Lo primero que piensa por un instante es que alguien ha entrado en la parroquia y se ha ahorcado, y justo en ese instante siente rabia. Le parece totalmente desconsiderado. Después deja la mente en blanco, sin pensar en nada. Baja corriendo por el pasillo central desde el altar, pasa por debajo del tabique que sale del techo y entonces ve el cuerpo colgando delante de los tubos del órgano y los rayos de sol lapón.

«El cuerpo está colgado de una cuerda. No, no es una cuerda, es una cadena. Una larga cadena de hierro.»

Luego ve las marcas oscuras de la alfombra justo donde había encontrado la lasca de piedra.

Sangre. ¿Puede ser que sea sangre? Se agacha.

Y entonces se da cuenta. La piedrecita que sujeta entre el pulgar y el índice no es ninguna piedra. Es un trocito de diente.

Se pone en pie de un salto. Los dedos sueltan la lasca blanca, casi la tiran para alejarla.

Su mano saca el teléfono del bolsillo y marca el uno, uno, dos.

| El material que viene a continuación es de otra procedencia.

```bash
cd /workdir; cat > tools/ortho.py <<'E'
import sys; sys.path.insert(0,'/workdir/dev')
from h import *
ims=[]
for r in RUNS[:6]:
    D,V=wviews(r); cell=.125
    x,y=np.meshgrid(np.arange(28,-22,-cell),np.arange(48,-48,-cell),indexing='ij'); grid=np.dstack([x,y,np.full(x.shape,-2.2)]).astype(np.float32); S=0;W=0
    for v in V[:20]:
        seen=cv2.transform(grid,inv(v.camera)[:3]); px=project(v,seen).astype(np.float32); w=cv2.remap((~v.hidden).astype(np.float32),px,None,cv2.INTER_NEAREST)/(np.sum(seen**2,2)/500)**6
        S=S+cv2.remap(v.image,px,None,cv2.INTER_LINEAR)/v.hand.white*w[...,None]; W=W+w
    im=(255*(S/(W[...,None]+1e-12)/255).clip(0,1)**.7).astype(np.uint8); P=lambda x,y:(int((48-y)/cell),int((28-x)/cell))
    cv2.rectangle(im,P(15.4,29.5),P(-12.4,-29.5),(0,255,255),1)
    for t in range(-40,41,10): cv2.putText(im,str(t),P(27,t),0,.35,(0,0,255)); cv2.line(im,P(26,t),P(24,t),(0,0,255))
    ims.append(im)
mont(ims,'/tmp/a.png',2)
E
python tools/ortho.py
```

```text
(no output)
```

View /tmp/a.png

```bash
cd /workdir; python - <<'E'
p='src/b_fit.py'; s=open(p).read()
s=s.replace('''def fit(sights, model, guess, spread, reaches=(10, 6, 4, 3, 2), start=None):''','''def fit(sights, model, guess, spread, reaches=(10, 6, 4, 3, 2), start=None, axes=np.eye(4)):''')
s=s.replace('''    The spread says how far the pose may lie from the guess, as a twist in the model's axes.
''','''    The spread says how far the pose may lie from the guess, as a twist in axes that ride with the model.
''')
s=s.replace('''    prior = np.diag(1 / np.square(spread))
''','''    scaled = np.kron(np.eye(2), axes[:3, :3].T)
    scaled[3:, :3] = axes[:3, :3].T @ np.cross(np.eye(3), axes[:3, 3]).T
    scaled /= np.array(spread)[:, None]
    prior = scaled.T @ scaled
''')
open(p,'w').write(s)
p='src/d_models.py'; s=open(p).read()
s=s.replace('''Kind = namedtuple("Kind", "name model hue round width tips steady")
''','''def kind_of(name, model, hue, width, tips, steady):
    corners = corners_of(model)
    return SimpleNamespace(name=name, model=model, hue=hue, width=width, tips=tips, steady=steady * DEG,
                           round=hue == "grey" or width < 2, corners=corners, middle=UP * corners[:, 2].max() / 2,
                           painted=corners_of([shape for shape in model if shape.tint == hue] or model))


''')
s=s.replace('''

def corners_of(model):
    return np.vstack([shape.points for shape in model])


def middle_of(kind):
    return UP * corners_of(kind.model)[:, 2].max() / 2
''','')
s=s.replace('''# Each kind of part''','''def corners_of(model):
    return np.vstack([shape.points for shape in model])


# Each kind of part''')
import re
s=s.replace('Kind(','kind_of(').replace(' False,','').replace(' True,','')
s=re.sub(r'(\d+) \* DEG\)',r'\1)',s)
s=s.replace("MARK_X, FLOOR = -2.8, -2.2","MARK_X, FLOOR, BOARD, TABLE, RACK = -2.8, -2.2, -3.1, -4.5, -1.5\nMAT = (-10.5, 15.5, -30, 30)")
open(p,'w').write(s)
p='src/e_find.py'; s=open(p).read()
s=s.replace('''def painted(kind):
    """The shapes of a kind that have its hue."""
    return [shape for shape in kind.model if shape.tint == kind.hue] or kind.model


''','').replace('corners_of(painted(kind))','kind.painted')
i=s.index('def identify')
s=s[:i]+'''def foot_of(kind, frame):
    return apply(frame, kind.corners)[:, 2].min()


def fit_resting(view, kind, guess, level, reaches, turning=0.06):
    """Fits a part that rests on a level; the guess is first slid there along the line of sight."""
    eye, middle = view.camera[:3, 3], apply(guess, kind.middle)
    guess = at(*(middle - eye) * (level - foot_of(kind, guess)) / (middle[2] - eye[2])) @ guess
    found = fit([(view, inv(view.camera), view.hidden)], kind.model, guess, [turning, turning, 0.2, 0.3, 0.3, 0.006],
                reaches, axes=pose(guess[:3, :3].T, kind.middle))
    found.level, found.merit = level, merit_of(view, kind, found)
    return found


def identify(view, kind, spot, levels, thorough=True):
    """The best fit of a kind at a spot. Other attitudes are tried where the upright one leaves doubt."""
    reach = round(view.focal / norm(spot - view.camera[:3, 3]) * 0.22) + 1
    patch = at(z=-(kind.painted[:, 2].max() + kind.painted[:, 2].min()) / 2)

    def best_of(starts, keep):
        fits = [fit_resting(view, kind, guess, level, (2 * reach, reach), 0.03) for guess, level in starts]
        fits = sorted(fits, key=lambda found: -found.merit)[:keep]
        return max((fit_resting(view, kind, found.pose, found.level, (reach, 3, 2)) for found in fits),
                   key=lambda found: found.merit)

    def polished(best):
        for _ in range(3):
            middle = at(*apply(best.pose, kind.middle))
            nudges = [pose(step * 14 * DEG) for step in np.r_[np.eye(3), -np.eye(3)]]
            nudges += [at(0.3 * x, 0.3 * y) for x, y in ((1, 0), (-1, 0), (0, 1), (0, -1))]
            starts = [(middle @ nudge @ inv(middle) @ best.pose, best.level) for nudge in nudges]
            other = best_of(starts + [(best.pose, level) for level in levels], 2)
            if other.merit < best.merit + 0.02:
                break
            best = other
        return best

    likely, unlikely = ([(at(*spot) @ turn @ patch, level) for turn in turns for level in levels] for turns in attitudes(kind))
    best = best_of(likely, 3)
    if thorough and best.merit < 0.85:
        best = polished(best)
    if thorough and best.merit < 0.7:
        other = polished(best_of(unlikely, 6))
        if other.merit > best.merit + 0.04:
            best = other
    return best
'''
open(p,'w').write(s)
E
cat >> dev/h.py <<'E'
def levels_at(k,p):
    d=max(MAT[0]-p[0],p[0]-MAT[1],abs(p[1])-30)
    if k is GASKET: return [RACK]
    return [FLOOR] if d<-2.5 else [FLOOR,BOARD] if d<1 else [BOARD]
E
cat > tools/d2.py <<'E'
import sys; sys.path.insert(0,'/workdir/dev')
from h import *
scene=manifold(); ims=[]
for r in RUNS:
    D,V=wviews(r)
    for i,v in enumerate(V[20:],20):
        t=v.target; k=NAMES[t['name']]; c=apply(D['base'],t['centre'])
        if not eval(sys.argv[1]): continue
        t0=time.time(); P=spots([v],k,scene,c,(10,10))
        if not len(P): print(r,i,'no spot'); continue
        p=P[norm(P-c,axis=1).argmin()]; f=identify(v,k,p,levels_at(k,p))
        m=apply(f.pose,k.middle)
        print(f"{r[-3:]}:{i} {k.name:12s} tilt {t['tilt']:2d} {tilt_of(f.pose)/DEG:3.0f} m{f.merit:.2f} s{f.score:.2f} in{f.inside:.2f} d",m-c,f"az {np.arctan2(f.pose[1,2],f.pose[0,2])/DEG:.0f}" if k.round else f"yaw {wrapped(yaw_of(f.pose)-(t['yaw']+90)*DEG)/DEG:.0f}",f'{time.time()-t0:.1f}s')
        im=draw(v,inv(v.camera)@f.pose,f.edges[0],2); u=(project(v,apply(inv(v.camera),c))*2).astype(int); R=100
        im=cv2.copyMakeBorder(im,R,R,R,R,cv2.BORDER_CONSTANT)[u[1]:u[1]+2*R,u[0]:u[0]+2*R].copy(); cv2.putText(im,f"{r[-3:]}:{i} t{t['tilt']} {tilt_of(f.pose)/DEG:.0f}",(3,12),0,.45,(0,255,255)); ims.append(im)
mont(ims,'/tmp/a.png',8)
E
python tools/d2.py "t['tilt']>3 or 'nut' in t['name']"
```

Al otro lado de la línea responde un chico que parece demasiado joven. Mientras va contestando a sus preguntas, Pia intenta abrir la puerta del coro. Está cerrada con llave.

– Está cerrada -le dice al chico-. No puedo subir.

Vuelve a la sacristía a toda prisa. No hay llave para la puerta del coro. ¿Forzarla? ¿Con qué?

El chico del otro lado de la línea intenta captar su atención. Le dice que espere fuera. Le asegura que la ayuda está en camino.

– ¡Es Mildred! -grita-. Es Mildred Nilsson la que está colgando. Es la pastora del pueblo. ¡Por Dios, qué aspecto tiene!

– ¿Ya estás fuera? -le pregunta el chico-. ¿Puedes ver a alguien?

El chico del teléfono consigue sacarla a las escaleras de la iglesia. Ella le dice que no hay nadie por allí.

– No cuelgues -le dice él-. Sigue conmigo. La ayuda está en camino. No vuelvas a entrar en la iglesia.

– ¿Puedo encender un pitillo?

Le da permiso. No hay problema en que deje el teléfono.

Pia se sienta en los escalones con el móvil al lado. Inspira el humo y se percata de lo relajada y entera que se siente. Pero el cigarrillo quema muy mal. Al final se da cuenta de que lo ha encendido por el filtro. Siete minutos más tarde oye sirenas a lo lejos.

«Se la han cargado», piensa.

Y ahora le empiezan a temblar las manos. Tira el cigarrillo lejos.

«Los muy cabrones. Se la han cargado.»